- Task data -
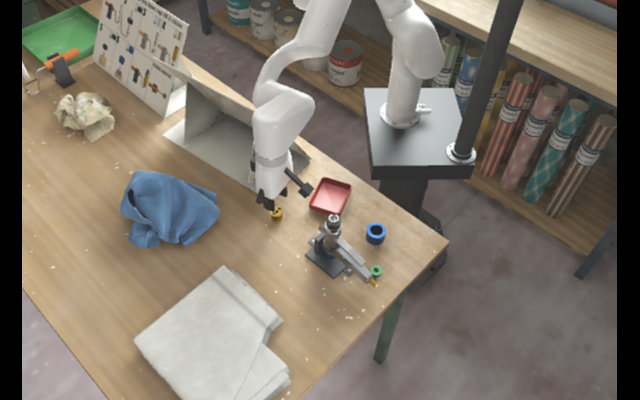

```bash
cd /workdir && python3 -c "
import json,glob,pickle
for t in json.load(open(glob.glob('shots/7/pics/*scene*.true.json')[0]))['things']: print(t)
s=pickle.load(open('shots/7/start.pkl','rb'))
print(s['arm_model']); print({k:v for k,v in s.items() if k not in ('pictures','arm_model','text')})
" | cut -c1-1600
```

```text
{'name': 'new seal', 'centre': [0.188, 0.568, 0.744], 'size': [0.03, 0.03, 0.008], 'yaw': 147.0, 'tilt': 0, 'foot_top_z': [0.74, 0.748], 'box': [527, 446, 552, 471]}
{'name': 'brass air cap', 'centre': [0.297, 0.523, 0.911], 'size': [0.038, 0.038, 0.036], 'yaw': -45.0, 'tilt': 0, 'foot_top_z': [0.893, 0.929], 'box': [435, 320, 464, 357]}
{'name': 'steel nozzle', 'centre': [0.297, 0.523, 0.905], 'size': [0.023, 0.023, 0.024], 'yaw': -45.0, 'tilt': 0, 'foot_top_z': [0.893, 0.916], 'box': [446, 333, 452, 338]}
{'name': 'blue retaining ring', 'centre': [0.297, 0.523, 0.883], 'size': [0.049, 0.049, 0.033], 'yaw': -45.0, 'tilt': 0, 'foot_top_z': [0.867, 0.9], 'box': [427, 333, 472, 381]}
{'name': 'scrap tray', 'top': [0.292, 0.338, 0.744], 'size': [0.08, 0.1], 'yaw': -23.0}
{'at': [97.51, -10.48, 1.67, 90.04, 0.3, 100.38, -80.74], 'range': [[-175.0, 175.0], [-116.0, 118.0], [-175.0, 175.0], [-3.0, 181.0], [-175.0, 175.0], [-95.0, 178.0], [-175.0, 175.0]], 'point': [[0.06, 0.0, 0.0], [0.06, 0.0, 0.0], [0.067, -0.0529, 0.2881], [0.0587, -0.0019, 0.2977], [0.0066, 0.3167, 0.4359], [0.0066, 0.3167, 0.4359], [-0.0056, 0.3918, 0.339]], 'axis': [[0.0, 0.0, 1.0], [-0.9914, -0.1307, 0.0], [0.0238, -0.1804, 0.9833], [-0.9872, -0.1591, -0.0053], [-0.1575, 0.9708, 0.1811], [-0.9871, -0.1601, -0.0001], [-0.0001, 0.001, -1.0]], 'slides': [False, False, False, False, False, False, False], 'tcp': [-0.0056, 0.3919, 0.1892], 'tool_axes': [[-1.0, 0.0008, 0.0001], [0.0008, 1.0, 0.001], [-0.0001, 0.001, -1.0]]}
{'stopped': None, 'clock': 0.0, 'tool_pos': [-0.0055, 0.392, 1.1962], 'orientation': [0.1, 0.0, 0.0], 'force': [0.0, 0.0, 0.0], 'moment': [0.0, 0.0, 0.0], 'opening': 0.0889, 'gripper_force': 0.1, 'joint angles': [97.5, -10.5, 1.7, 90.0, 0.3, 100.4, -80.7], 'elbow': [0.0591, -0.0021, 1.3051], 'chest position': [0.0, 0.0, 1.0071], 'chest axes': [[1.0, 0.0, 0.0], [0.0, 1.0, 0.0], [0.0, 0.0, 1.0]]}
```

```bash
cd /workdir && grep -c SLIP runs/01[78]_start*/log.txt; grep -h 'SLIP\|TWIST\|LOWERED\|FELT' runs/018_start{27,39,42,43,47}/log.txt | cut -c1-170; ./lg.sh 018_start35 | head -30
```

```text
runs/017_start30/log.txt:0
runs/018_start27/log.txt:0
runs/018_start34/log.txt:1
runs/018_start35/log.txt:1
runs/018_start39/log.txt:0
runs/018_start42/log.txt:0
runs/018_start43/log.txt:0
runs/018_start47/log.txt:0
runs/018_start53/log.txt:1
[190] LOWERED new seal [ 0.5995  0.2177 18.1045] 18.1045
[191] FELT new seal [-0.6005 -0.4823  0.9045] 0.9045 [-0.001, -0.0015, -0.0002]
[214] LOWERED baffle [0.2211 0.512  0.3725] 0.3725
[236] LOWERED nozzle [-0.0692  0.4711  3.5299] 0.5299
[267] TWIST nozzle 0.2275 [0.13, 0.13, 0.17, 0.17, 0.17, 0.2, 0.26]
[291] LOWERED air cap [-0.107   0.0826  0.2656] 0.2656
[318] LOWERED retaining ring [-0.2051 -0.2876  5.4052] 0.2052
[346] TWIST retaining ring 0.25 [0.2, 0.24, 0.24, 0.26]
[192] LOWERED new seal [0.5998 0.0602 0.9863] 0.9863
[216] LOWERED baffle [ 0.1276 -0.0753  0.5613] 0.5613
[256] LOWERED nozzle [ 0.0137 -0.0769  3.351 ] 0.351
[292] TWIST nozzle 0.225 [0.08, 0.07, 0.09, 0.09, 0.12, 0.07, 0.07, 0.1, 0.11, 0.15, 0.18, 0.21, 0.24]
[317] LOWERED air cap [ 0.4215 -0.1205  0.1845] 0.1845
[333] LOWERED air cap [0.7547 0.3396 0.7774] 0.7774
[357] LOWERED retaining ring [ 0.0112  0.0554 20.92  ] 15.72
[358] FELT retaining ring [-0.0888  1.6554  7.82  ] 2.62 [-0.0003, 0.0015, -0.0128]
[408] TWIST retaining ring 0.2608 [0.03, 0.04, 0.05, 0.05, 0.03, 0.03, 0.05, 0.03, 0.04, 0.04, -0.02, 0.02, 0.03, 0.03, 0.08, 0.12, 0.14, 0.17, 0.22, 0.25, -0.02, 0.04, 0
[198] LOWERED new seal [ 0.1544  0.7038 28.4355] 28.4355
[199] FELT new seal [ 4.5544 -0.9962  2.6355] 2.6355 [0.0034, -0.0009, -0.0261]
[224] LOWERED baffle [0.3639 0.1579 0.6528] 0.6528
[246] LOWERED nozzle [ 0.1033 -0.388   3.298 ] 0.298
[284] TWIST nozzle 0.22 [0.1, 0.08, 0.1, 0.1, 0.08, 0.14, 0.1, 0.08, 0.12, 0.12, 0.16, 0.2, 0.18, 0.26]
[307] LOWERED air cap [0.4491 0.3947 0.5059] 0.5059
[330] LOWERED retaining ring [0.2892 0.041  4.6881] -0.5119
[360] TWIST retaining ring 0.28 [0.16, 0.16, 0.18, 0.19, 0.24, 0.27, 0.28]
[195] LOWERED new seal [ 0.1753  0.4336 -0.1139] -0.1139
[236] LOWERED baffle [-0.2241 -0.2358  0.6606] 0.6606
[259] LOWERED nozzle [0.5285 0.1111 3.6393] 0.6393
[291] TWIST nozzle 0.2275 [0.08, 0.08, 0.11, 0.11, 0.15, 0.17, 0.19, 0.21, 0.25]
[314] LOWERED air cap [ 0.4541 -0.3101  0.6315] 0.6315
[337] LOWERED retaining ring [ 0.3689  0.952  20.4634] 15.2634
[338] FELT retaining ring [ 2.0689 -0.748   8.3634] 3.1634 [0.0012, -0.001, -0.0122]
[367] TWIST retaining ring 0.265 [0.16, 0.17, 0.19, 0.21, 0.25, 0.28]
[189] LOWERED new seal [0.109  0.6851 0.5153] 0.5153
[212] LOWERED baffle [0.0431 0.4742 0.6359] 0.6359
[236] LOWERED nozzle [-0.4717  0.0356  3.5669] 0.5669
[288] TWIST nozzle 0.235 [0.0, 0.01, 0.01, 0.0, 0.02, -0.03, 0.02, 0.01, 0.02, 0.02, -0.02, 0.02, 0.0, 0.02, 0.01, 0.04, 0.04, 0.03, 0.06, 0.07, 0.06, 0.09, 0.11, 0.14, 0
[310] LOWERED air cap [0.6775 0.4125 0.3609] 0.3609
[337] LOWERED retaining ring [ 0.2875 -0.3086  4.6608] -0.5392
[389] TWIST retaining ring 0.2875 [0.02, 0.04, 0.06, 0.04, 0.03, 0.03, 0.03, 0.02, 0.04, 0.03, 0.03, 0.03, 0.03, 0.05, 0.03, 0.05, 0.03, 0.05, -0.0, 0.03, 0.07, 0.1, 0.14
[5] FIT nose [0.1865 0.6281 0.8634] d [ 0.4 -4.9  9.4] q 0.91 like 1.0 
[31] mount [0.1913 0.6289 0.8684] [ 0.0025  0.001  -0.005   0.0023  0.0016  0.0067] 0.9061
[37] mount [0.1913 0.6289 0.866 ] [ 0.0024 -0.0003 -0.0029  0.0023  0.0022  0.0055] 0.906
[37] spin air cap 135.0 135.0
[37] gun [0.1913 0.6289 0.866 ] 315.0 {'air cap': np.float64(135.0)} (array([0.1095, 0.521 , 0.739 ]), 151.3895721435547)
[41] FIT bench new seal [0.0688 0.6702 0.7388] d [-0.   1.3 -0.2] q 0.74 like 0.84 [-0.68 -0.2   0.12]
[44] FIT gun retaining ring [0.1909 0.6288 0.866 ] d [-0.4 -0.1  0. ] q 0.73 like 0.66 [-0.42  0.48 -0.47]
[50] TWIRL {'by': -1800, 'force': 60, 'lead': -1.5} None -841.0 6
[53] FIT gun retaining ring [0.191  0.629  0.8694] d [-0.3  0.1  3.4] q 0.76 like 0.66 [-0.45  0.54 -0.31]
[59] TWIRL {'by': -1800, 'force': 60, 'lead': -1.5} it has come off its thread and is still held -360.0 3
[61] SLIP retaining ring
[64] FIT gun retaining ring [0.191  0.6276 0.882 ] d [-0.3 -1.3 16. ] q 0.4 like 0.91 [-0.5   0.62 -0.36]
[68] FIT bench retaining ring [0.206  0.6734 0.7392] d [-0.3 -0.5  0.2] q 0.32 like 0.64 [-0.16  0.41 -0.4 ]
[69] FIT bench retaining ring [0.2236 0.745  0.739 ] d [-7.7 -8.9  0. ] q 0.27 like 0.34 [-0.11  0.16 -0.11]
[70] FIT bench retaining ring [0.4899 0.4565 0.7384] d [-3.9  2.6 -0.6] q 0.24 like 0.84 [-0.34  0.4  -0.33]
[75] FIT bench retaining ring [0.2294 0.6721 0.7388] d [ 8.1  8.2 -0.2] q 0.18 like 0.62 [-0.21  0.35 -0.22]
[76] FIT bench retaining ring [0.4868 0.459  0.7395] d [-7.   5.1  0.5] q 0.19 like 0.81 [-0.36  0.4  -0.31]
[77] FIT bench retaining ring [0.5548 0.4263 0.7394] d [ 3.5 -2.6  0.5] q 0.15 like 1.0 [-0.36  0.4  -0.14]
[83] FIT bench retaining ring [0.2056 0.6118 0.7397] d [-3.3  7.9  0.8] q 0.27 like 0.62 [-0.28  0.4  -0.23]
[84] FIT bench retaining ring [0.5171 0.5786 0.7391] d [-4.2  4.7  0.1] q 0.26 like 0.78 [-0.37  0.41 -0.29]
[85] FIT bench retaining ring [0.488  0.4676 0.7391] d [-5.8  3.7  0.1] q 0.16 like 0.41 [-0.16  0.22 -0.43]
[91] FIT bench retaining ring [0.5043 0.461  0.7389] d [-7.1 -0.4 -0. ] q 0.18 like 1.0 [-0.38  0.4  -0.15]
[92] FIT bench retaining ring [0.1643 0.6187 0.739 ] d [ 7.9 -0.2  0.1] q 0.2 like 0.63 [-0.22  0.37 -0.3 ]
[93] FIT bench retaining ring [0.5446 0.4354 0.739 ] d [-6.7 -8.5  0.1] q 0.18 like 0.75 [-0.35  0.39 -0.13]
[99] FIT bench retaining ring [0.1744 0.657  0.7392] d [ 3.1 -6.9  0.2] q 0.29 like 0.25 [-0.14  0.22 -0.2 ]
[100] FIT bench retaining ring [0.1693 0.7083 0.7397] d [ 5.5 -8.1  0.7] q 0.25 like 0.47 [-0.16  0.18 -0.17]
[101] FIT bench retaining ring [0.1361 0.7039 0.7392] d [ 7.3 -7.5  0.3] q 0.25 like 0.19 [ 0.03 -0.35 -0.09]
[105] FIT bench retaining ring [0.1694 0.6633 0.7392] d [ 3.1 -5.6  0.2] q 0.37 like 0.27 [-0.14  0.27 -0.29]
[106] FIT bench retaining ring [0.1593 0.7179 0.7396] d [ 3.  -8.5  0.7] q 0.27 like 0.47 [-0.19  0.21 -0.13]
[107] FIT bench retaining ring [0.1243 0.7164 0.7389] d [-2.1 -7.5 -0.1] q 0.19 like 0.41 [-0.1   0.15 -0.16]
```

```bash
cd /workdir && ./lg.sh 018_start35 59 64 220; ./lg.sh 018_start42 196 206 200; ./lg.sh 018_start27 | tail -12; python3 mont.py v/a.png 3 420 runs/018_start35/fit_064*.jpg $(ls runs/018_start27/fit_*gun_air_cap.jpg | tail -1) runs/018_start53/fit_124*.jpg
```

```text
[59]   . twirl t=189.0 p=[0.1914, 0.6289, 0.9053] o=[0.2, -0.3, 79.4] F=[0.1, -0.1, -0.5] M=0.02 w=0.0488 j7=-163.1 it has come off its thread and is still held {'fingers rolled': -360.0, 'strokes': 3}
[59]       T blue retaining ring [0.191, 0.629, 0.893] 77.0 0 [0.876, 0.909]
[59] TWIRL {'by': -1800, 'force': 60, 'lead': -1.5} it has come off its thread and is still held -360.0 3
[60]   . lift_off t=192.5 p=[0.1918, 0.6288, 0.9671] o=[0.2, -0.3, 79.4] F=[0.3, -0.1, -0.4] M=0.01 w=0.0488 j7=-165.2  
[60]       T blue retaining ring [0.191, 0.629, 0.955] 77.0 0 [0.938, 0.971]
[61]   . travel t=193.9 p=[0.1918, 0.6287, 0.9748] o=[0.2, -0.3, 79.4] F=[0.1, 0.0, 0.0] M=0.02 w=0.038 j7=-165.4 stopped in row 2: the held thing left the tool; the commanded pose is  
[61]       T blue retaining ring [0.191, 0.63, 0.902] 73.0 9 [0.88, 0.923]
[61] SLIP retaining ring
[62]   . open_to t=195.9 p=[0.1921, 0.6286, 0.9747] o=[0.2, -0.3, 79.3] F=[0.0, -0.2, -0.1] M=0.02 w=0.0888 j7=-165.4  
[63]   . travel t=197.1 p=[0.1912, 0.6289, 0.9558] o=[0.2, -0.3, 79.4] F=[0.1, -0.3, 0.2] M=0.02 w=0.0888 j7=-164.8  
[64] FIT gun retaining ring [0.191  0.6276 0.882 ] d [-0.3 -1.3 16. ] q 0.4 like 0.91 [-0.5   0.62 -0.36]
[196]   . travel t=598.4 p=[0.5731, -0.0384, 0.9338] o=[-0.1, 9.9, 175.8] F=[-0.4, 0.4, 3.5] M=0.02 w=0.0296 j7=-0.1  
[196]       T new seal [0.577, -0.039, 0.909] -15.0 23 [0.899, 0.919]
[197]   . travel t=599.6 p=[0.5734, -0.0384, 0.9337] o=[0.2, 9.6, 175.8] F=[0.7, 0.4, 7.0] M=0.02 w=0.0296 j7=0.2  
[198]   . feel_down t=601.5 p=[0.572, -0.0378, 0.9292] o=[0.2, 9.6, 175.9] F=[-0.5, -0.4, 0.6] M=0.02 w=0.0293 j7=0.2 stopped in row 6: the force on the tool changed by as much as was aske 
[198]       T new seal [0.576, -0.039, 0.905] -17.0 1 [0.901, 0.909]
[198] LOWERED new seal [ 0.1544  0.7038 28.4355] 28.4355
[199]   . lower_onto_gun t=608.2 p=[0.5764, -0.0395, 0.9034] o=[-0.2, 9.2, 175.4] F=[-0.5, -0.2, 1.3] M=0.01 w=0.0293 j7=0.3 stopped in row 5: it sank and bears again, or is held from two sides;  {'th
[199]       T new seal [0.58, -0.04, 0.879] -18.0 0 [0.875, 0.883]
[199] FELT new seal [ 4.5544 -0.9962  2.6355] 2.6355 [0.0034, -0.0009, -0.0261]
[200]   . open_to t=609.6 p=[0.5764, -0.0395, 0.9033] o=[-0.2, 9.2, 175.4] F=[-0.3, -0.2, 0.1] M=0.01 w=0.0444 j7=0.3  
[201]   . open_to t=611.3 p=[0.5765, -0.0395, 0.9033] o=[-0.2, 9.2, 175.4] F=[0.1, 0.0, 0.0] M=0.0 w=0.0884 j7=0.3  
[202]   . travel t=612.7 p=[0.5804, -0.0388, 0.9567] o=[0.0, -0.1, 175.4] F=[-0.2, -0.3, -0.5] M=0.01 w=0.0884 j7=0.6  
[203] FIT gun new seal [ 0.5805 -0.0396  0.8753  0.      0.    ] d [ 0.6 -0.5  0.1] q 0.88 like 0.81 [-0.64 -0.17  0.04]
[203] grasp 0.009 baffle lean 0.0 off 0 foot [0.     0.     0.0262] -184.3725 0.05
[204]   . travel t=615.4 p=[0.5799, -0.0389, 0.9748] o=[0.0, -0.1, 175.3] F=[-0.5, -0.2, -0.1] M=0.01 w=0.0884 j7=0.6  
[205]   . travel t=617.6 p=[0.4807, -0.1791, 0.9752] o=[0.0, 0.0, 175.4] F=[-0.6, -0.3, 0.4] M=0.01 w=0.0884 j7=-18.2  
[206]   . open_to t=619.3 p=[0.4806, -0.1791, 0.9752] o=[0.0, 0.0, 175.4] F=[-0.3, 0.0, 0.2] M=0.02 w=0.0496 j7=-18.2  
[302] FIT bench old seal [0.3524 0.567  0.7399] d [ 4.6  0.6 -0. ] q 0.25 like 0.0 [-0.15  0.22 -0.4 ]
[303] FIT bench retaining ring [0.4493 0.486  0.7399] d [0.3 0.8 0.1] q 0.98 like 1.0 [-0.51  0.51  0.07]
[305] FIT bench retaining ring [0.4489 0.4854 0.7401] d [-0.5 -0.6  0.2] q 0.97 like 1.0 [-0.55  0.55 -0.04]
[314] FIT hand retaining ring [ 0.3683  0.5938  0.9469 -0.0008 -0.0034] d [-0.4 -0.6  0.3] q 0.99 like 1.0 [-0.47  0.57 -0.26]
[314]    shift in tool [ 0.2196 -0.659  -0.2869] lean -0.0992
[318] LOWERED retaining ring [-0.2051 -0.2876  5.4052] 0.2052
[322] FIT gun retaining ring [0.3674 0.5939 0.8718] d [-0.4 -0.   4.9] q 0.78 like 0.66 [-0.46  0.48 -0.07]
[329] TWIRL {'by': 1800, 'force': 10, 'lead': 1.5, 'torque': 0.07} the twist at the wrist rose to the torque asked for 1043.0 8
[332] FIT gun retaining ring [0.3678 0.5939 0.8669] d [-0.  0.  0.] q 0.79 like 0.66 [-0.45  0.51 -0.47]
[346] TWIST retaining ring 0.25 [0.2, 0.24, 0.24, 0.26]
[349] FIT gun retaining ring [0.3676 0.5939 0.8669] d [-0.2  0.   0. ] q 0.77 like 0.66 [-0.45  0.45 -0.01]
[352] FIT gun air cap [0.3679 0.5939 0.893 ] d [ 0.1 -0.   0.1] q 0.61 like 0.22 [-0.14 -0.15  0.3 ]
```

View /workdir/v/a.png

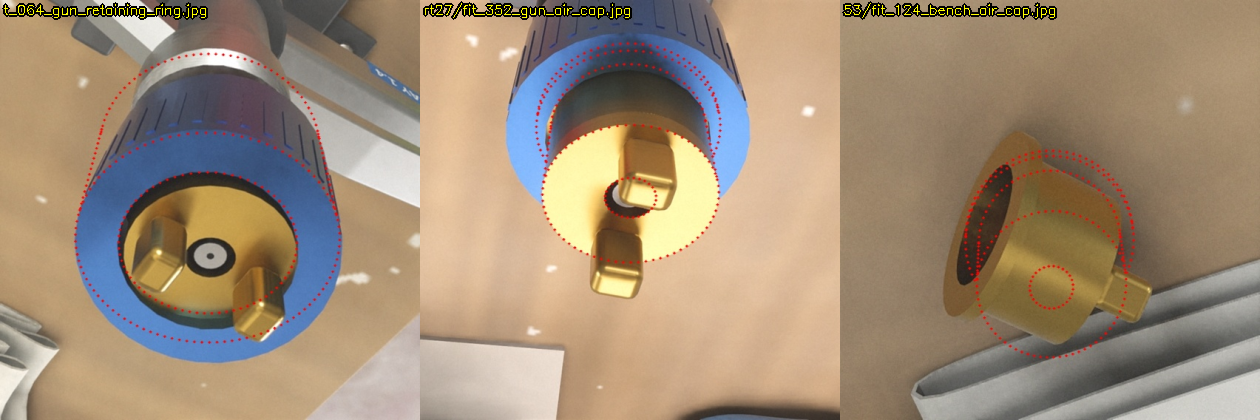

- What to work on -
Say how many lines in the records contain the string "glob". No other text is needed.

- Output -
2